Why we connect to Mark Zuckerberg #4: Empathy
The big Daddy where connection is concerned is empathy. We see the protagonist
undergo a pain that we’ve experienced – that’s part of being human – and our hearts go out to them. This is the
real secret, I think, to understanding why we continue to engage with The Social Network at a character level even
if we aren’t particularly interested in what transpires in the plot.

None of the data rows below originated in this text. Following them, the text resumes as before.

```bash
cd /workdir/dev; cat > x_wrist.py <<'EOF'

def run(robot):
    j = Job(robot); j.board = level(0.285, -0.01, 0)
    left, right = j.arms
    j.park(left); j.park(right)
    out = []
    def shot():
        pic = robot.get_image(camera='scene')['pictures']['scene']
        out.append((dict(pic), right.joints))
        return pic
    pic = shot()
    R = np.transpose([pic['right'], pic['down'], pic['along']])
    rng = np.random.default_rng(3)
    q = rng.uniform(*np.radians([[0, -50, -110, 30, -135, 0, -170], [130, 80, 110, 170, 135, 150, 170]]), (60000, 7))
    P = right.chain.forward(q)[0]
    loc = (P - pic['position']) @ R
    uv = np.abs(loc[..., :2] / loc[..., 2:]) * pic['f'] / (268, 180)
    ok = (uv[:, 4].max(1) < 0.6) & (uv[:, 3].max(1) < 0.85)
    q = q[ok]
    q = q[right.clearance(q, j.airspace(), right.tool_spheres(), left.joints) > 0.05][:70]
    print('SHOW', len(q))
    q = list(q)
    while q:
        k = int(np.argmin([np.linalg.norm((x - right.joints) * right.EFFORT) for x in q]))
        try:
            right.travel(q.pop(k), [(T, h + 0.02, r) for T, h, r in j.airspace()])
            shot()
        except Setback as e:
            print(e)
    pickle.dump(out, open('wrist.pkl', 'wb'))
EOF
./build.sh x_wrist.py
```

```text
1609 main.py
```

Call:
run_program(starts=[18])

Mark Zuckerberg might not have a charismatic personality like
Ferris Bueller or Indiana Jones or R.P. McMurphy, but that’s the whole point. He’s like us. He doesn’t always say
the right thing in social situations. He’s a weedy nerd in a world where girls like guys “who row crew”. Which
brings me back to the consideration of the dramatic question, “Will Mark Zuckerberg get Erica?”
No, I don’t think that we want him to get the girl, and, no, we
don’t keep watching to find out how it resolves, and, no, it doesn’t drive the drama. But, without this overarching
narrative element, I think the whole film falls in heap.

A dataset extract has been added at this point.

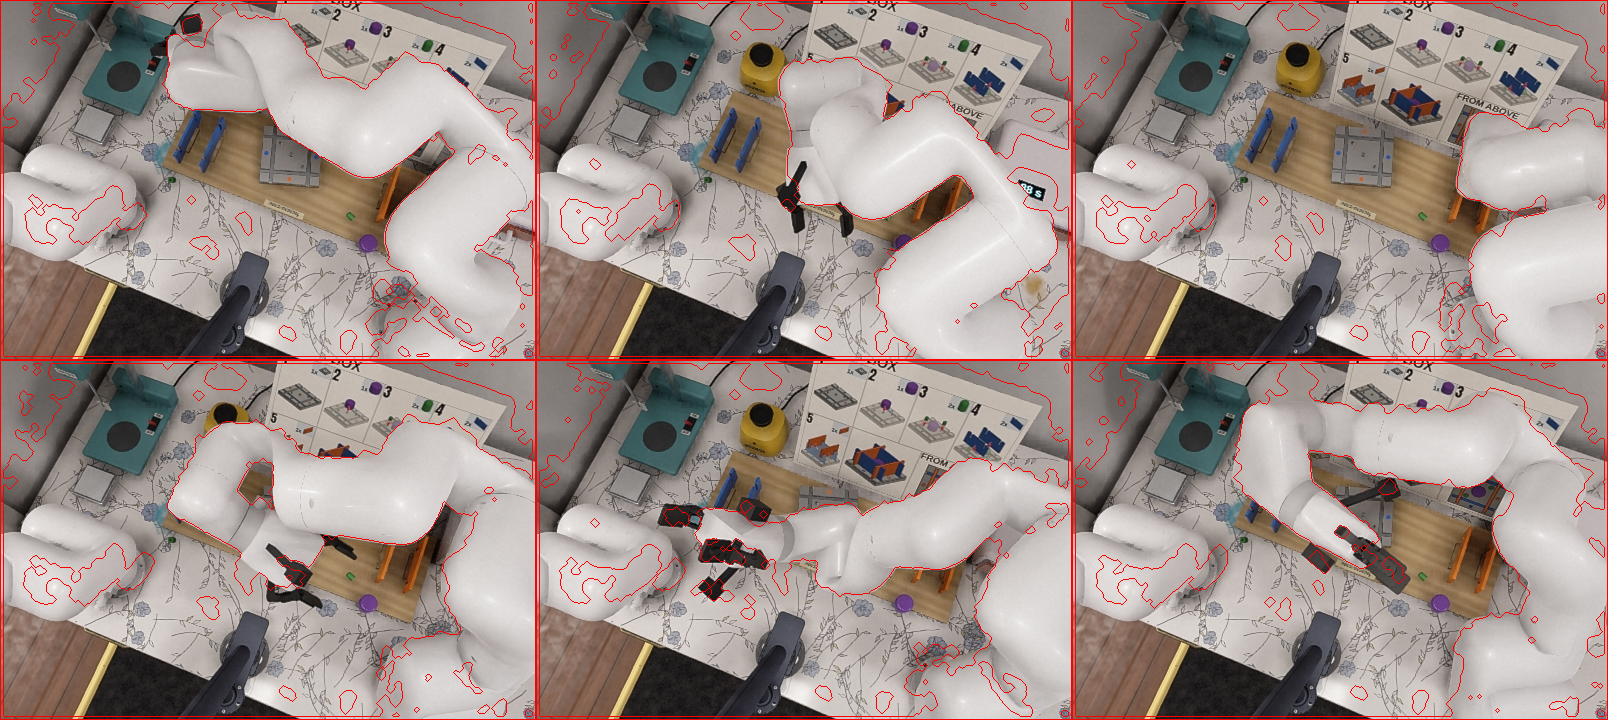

Yes, there are only 3 beats on this subplot but what
extraordinary beats they are. It begins with that stellar opening scene where Zuckerberg is both brilliant and
gauche and Erica shows extraordinary forbearance before he finally pushes her over the edge by suggesting he will
open doors that would remain closed to a mere BU graduate. She dismisses him in a way that admits little
possibility of reconciliation and, like a Greek chorus, prepares us for what we’re about to
witness:
“Listen. You’re going to be successful and rich. But you’re
going to go through life thinking that girls don’t like you because you’re a tech geek. And I want you to know,
from the bottom of my heart, that that won’t be true. It’ll be because you’re an asshole.”

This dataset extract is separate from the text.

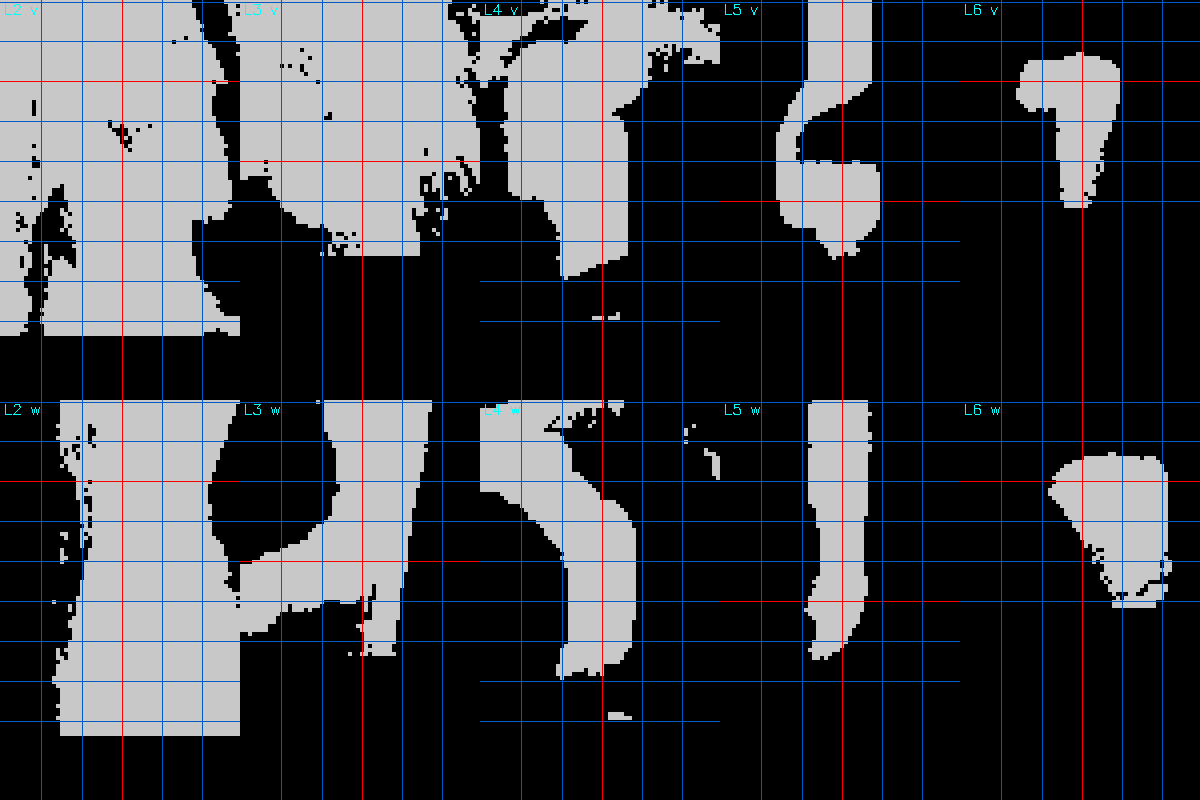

The second beat is almost as good. Having achieved every male
undergraduate’s dream of a blowjob in the toilets from a woman who doesn’t even know how to spell “reciprocity” –
and feeling that he’s finally made it on this hallowed campus – he stumbles on Erica again. Surely, now, he’ll have
regained her respect? No, again she humiliates him both consciously and unconsciously.
“You’re not a real person, Mark. You write your bullshit from a
dark room because you’re a failure at human contact”.
Ouch.
Then she adds, “Good luck with your video game”. What makes
this even more cutting is that she has no idea she’s demeaning his achievement. She genuinely has no clue what he’s
done.
This is the classic Ordeal of the Hero’s Journey where the
antagonist holds up a mirror to the protagonist and lets them see their flaw. In a traditional narrative, the hero
responds by changing. In a tragedy, they blunder on as they are. What is Mark Zuckerberg’s reaction to this
chastening experience?
“We have to expand”.
And then we come to the poignant final beat.
I’ve heard the ending of The Social Network derided as its
“Rosebud” moment, a reference to the sentimental McGuffin that binds together the life story of Citizen Kane. But I
think it’s the perfect ending.
Here we have a guy who, in the pursuit of fortune and fame, has
been happy to sacrifice the one friend he had in the world. And now he has it all. He’s worth $25 billion – the
youngest billionaire in the world. He can have anything he wants, except the one thing he wants most of all. The
girl.
In the final moments of the film, the founder of the world’s
all-consuming social network is reduced to the same level as any of his gazillion members – pathetically refreshing
the screen to see whether, in the last five seconds, the woman he loves has accepted his electronic request for
friendship.
Refresh … refresh … FADE TO BLACK
Aaron Sorkin is brilliant. And he does break a truckload of
rules in The Social Network. But his weighty script does have sound dramatic fundamentals, and, in Mark Zuckerberg,
he has created a character who might be “unlikeable” but his yearnings, failings and disappointments still remind
us more than a little of ourselves. The Social Network works. And that’s why I think it works.